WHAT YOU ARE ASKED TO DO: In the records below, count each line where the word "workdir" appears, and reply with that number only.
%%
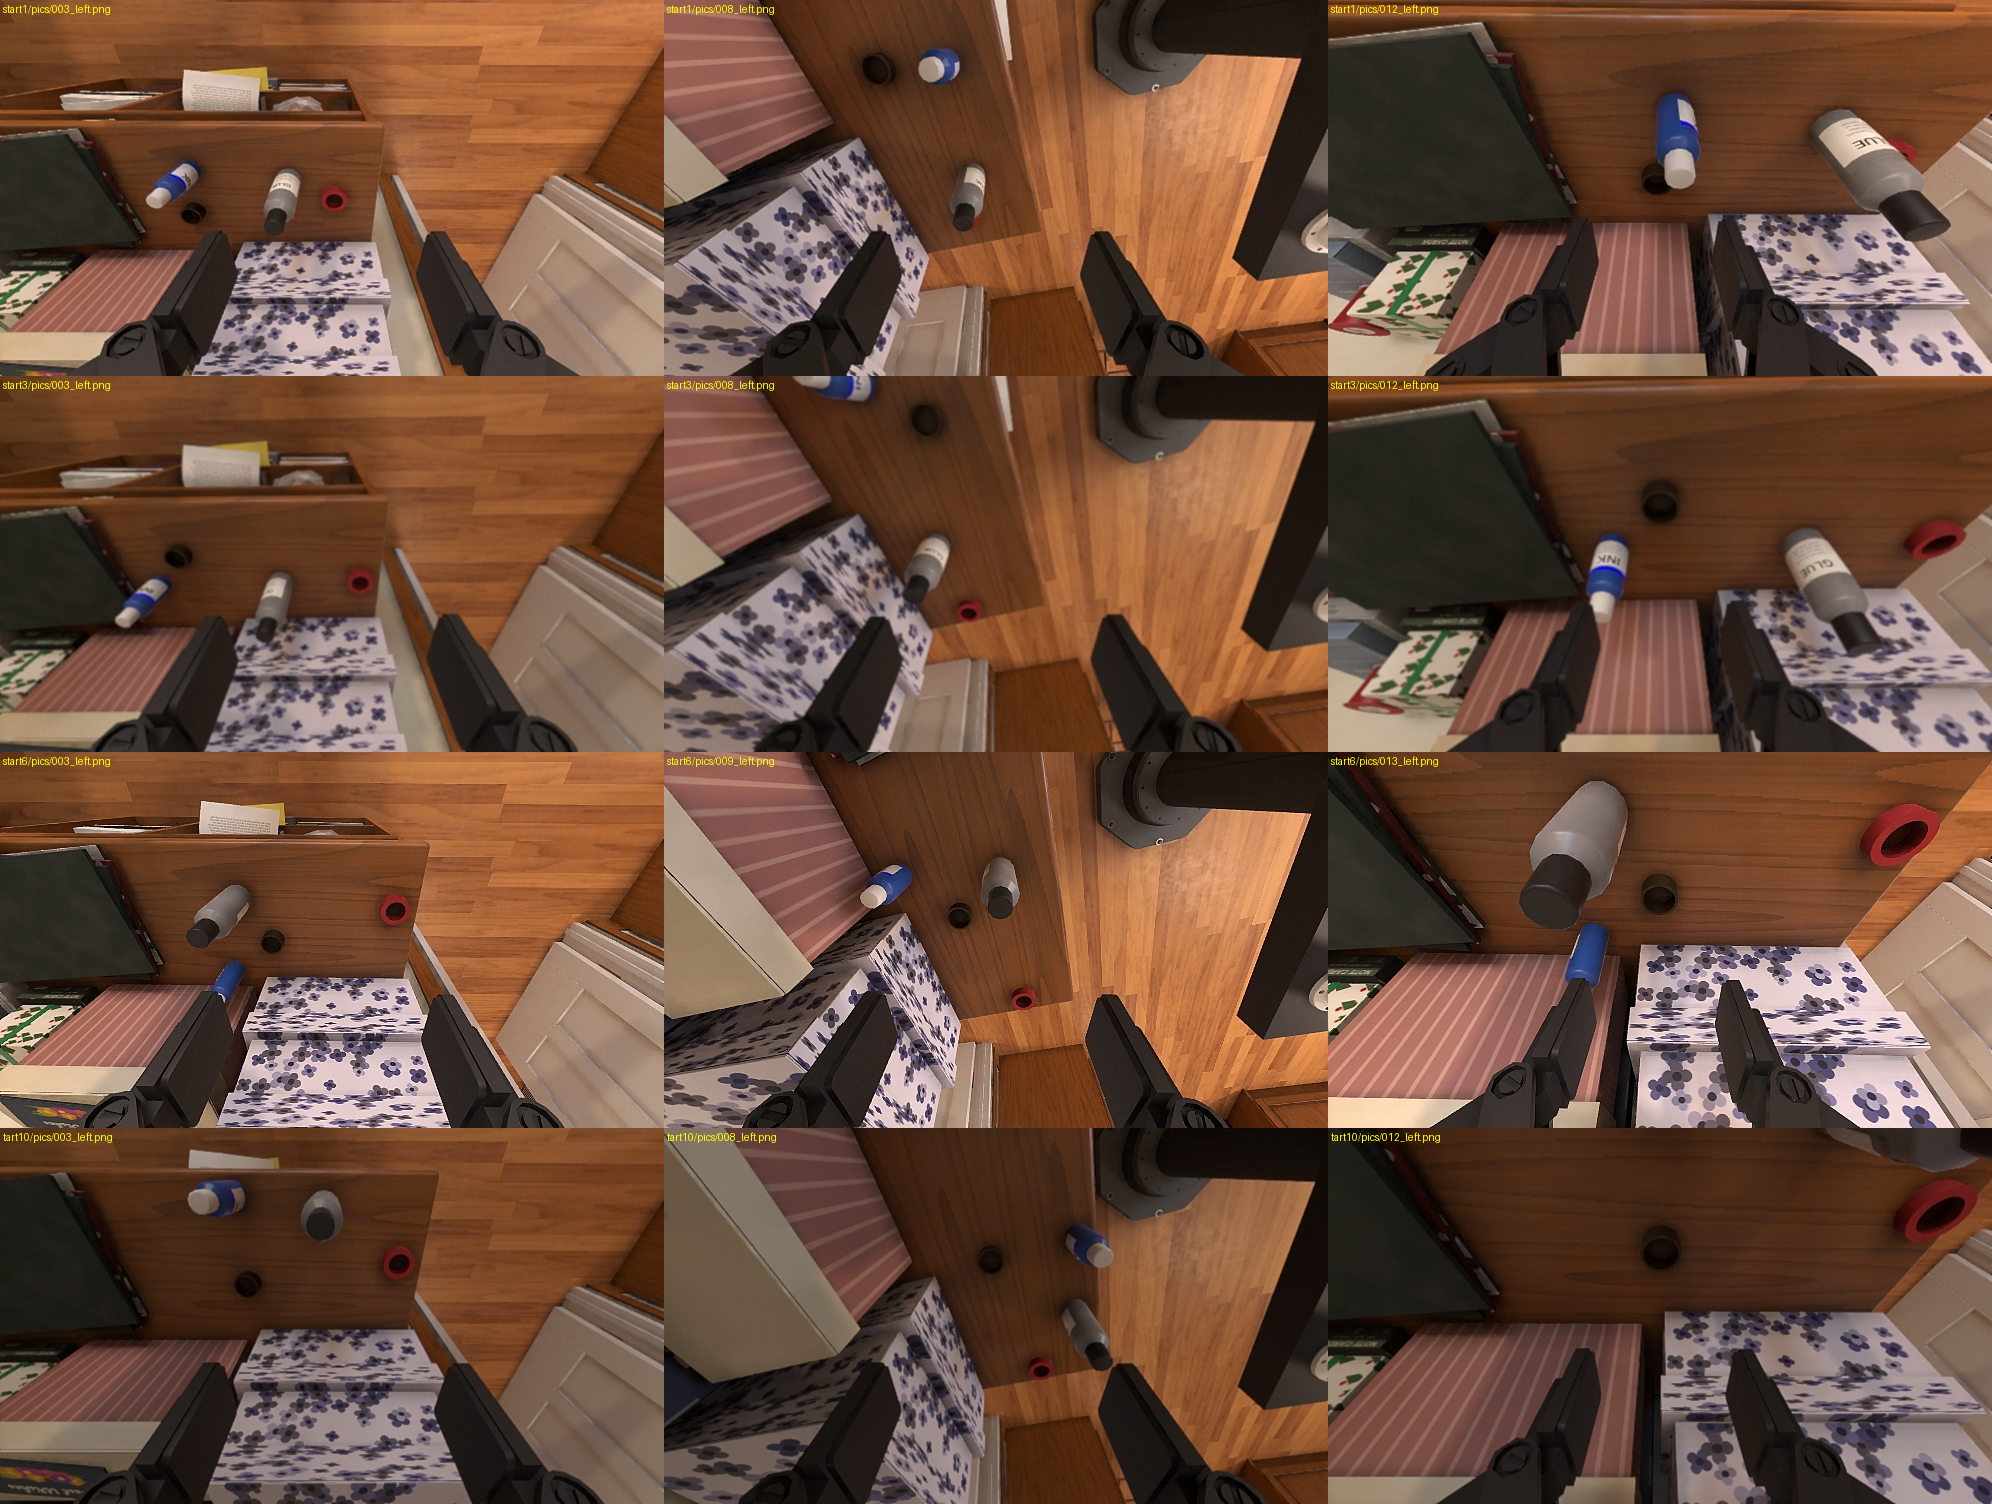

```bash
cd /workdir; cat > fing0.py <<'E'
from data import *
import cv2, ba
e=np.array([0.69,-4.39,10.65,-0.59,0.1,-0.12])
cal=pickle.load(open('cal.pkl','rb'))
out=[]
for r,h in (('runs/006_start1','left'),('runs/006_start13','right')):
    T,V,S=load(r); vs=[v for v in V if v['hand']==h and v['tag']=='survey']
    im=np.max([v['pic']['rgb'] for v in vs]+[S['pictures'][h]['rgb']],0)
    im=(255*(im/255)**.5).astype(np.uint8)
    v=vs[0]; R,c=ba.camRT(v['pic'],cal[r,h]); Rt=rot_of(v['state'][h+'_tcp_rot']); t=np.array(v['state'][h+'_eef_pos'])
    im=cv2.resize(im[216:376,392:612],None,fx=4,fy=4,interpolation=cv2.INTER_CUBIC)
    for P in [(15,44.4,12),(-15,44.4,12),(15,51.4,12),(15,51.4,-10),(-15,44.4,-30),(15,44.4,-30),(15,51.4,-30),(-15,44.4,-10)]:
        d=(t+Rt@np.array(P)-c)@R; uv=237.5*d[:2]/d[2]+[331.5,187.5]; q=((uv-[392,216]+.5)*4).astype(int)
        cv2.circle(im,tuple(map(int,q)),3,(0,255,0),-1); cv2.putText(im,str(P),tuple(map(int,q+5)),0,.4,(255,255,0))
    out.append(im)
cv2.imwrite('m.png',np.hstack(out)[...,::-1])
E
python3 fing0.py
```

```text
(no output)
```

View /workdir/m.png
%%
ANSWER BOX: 2